И ещё. Родной язык для поэта роднее, драгоценнее и необходимее, чем для кого бы то ни было другого. Лишившись привычной подпитки языковой среды, он чувствует себя осиротелым и обездоленным. Никакие комфортные условия не возместят этого урона. “…И при слове «грядущее» из русского языка // выбегают мыши и всей оравой // отгрызают от лакомого куска // памяти, что твой сыр дырявой”. Неудивительно, что образ пустыни всегда маячил где-то рядом — не покидал его.
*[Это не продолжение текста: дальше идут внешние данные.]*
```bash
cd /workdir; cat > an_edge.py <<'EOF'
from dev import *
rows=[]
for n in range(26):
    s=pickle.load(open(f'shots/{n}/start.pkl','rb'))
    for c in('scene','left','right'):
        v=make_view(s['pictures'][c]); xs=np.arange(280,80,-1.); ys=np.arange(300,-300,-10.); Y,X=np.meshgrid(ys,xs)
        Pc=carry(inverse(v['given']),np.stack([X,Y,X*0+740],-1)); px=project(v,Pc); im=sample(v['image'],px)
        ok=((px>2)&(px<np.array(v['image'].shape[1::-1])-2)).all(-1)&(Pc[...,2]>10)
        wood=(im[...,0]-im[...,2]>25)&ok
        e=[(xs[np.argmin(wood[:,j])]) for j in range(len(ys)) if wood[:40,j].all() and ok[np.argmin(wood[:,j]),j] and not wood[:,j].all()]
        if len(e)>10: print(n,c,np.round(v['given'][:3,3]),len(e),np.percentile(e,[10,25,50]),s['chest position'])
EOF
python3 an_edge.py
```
Кроме того, и это имело прямое влияние на отношения поэта со Временем, развивалась и давала себя знать болезнь сердца, приведшая к раннему концу. Смерть — особенно в последние годы — шла по пятам, дышала в затылок, тикала своим невидимым часовым механизмом (“Век скоро кончится, но раньше кончусь я”). Врачи запрещали курить, а он курил. Запрещали пить кофе, а он без этого не мог работать.

И вот, каким бы близким ни казался его бесстрастный, горько-ироничный голос, как бы ни был соблазнителен для подражания, оттого он и неподражаем, что в нём отразились и неповторимый характер, и индивидуальный опыт. Надо иметь право на разговор с Небожителем в таком тоне. Многочисленные попытки повторить интонацию Бродского, не обеспеченные этим правом, звучат жалко и почти пародийно, а лучшие из них помечены ярлыком: “украдено”, “украдено”, “украдено”, — как было сказано им самим по другому поводу.

Поэт в Америке, даже если он очень знаменит, не может зарабатывать на жизнь писанием стихов. (Мы тоже сегодня к этому пришли.) Преподавание временами увлекало Бродского, временами утомляло и было в тягость. Из Энн-Арбора, где он поселился поначалу, он переехал в Нью-Йорк, преподавал в нескольких университетах, последнее место работы — Сауд-Хедли, маленький университетский городок близ Нью-Йорка. Приходилось проверять задания студентов, писать статьи и рецензии, отвечать на письма… Как бы по контрасту с эпической, подмороженной внутренним холодом стиховой речью, его жизнь, с самого начала взявшая ускоренный темп, не снижала его до последнего часа, требовала напряжения всех сил, заставляла не считаться ни с какими затратами. На сторонний взгляд она выглядела сплошным успехом: все высшие награды и премии, какие только могут достаться литератору, были им получены. В 1987 году он стал Нобелевским лауреатом.

Но русский поэт не может рассчитывать на полное понимание в иноязычной среде. Писательская репутация Бродского в англоязычном мире была упрочена его блистательной эссеистикой. Для поэта идеи неотделимы от жизни вообще — от быта, от истории, от фактов авторской биографии. Это создавало лиризм, проявившийся более всего в мемуарных текстах («Меньше самого себя», «В полутора комнатах», «Трофеи», «Чтобы угодить тени», «Муза плача»), а также в путевых заметках («Посвящается позвоночнику», «Путешествие в Стамбул», «Набережная неисцелимых»). Лиричен и тон его литературной критики. Из шестидесяти включённых в собрание сочинений эссе, статей и заметок только семнадцать в оригинале написаны по-русски. Именно английская проза стала его полномочным представителем в чужестранном мире и убедила Запад в том, о чём на родине поэта знали уже четверть века назад. Но сколько усилий понадобилось, чтобы так подчинить себе чужой язык!

Не будет ошибкой предположить, что в кажущихся тепличными западных условиях поэт всё же чувствовал себя “отщепенцем” — хотя и совсем по-другому, чем в родных пенатах (“Но даже мысль о — как его! — бессмертьи // есть мысль об одиночестве, мой друг”).

Он умер внезапно 29 января 1996 года. Отошёл к дверям от письменного стола и упал: сердце остановилось. На столе рядом с очками оставалась раскрытой книга — двуязычное издание греческих эпиграмм.

От всего человека вам остаётся часть речи. Часть речи вообще. Часть речи.

Но эта часть намного долговечнее целого, и греческие эпиграммы на столе русского поэта ХХ века — тому порука.